Tuesday, October 8, 2024

A higher amount of small condo unit under 600 square feet are being used as investment properties in Toronto and Vancouver. A new report from Statistics Canada looked at investment behaviour across five provinces in 2022 and found 800-square-foot-plus family-friendly units were less desired.

In Toronto, nearly two-thirds of the 600-square-foot units constructed after 2016 were investment properties compared to larger units. These smaller condo apartments in new builds have been increasing, from 7.7 per cent built in the 1990s to 38.4 per cent of those built after 2016.

Smaller units are also a favourite among investors in Vancouver, but to a lesser degree. An estimated 58.4 per cent of new condo apartments under 600 square were investment properties in 2022, compared with 38.9 per cent of those that are 800 square feet and over.
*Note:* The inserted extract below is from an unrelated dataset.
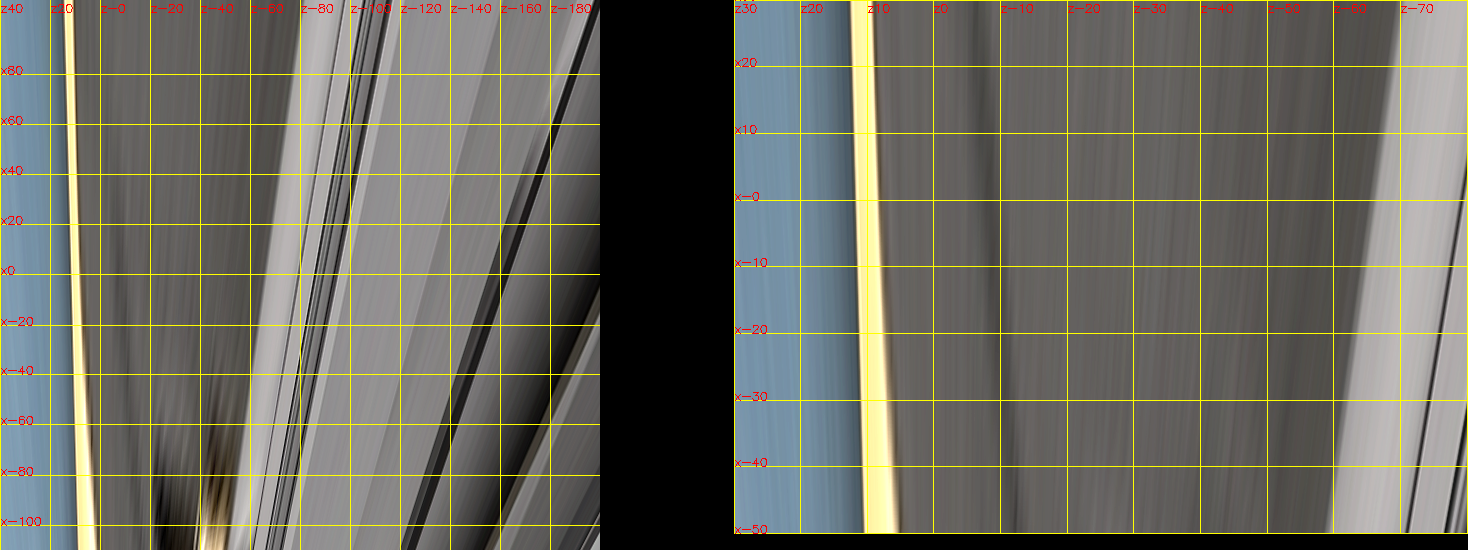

These investor preferences may be influencing the type of condos that get built, as developers use pre-construction sales to secure financing for their projects. Investors look to buy pre-construction units to either rent out or sell at a higher price once the building is complete.

The perception that investors prefer shrinking units due to the higher rent per square foot of living area might be causing a ripple effect. In Toronto, the average living area of condo apartments built in the 1990s was 947 square feet, compared with 640 square feet for those built after 2016. In Vancouver, size also declined over the same period, from 912 square feet to 790.

There is a higher share of tenant-occupied condos. In Ontario, a few cities are well above the provincial average of 43.5 per cent. This is particularly the case in London, where 85.5 per cent of condo buildings are operating like rental properties, followed by Windsor and Kitchener-Cambridge-Waterloo.

One motivating factor is that some large condo buildings are owned by a single business entity with the purpose of renting. “This phenomenon emerged in part because of tax incentives that used to prevail in some Ontario cities, whereby buildings split into distinct condominium apartments could face lower municipal tax rates than rental buildings,” the report states. “As a result, developers of large apartment buildings would sometimes classify them differently for tax purposes, rather than treat them as a single rental property.”

Yet when excluding buildings owned by a single investor the share of condos used as investment properties would drop to a level closer to the provincial average in most cities in Ontario. This isn’t the case in Toronto where investment properties in condos (about 4 in 10) remained stable.